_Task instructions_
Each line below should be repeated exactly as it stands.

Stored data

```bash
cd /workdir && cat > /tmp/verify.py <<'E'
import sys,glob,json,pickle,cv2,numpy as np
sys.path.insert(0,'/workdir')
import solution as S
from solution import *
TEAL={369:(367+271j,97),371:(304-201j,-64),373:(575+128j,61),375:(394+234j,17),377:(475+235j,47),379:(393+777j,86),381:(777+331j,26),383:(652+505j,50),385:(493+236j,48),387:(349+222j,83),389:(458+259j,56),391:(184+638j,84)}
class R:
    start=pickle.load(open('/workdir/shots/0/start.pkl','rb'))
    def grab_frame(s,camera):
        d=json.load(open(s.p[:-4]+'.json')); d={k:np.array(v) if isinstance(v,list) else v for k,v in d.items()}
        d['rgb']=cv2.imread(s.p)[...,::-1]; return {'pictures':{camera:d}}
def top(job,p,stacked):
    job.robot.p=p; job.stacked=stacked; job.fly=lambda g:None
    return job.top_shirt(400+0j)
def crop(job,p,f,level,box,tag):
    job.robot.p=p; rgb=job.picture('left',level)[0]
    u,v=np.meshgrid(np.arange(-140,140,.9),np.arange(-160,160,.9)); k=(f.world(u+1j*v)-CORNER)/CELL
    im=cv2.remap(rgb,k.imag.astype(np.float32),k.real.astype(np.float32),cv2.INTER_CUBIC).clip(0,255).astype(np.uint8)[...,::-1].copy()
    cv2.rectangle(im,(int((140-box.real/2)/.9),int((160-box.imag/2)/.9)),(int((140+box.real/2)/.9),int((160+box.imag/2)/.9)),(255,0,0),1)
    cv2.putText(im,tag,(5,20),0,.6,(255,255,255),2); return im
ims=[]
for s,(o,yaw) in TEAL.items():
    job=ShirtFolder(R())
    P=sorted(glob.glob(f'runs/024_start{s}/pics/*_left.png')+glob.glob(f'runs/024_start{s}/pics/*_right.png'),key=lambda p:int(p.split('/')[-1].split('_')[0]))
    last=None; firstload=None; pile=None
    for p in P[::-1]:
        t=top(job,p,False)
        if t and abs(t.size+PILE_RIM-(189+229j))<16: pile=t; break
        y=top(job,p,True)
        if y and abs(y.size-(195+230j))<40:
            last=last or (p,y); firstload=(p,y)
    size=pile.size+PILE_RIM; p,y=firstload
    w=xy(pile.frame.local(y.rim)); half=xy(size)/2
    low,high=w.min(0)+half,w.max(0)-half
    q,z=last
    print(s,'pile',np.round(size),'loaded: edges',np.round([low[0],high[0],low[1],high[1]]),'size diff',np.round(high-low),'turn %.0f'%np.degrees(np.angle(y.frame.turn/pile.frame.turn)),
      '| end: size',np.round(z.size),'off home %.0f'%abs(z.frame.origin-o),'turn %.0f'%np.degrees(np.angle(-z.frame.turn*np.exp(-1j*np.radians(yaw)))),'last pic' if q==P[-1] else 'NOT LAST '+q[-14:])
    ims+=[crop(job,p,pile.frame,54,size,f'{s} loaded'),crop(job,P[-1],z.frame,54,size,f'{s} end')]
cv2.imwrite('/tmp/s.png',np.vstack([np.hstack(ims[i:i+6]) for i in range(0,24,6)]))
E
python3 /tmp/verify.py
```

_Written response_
```bash
cd /workdir && cat > /tmp/verify.py <<'E'
import sys,glob,json,pickle,cv2,numpy as np
sys.path.insert(0,'/workdir')
import solution as S
from solution import *
TEAL={369:(367+271j,97),371:(304-201j,-64),373:(575+128j,61),375:(394+234j,17),377:(475+235j,47),379:(393+777j,86),381:(777+331j,26),383:(652+505j,50),385:(493+236j,48),387:(349+222j,83),389:(458+259j,56),391:(184+638j,84)}
class R:
    start=pickle.load(open('/workdir/shots/0/start.pkl','rb'))
    def grab_frame(s,camera):
        d=json.load(open(s.p[:-4]+'.json')); d={k:np.array(v) if isinstance(v,list) else v for k,v in d.items()}
        d['rgb']=cv2.imread(s.p)[...,::-1]; return {'pictures':{camera:d}}
def top(job,p,stacked):
    job.robot.p=p; job.stacked=stacked; job.fly=lambda g:None
    return job.top_shirt(400+0j)
def crop(job,p,f,level,box,tag):
    job.robot.p=p; rgb=job.picture('left',level)[0]
    u,v=np.meshgrid(np.arange(-140,140,.9),np.arange(-160,160,.9)); k=(f.world(u+1j*v)-CORNER)/CELL
    im=cv2.remap(rgb,k.imag.astype(np.float32),k.real.astype(np.float32),cv2.INTER_CUBIC).clip(0,255).astype(np.uint8)[...,::-1].copy()
    cv2.rectangle(im,(int((140-box.real/2)/.9),int((160-box.imag/2)/.9)),(int((140+box.real/2)/.9),int((160+box.imag/2)/.9)),(255,0,0),1)
    cv2.putText(im,tag,(5,20),0,.6,(255,255,255),2); return im
ims=[]
for s,(o,yaw) in TEAL.items():
    job=ShirtFolder(R())
    P=sorted(glob.glob(f'runs/024_start{s}/pics/*_left.png')+glob.glob(f'runs/024_start{s}/pics/*_right.png'),key=lambda p:int(p.split('/')[-1].split('_')[0]))
    last=None; firstload=None; pile=None
    for p in P[::-1]:
        t=top(job,p,False)
        if t and abs(t.size+PILE_RIM-(189+229j))<16: pile=t; break
        y=top(job,p,True)
        if y and abs(y.size-(195+230j))<40:
            last=last or (p,y); firstload=(p,y)
    size=pile.size+PILE_RIM; p,y=firstload
    w=xy(pile.frame.local(y.rim)); half=xy(size)/2
    low,high=w.min(0)+half,w.max(0)-half
    q,z=last
    print(s,'pile',np.round(size),'loaded: edges',np.round([low[0],high[0],low[1],high[1]]),'size diff',np.round(high-low),'turn %.0f'%np.degrees(np.angle(y.frame.turn/pile.frame.turn)),
      '| end: size',np.round(z.size),'off home %.0f'%abs(z.frame.origin-o),'turn %.0f'%np.degrees(np.angle(-z.frame.turn*np.exp(-1j*np.radians(yaw)))),'last pic' if q==P[-1] else 'NOT LAST '+q[-14:])
    ims+=[crop(job,p,pile.frame,54,size,f'{s} loaded'),crop(job,P[-1],z.frame,54,size,f'{s} end')]
cv2.imwrite('/tmp/s.png',np.vstack([np.hstack(ims[i:i+6]) for i in range(0,24,6)]))
E
python3 /tmp/verify.py
```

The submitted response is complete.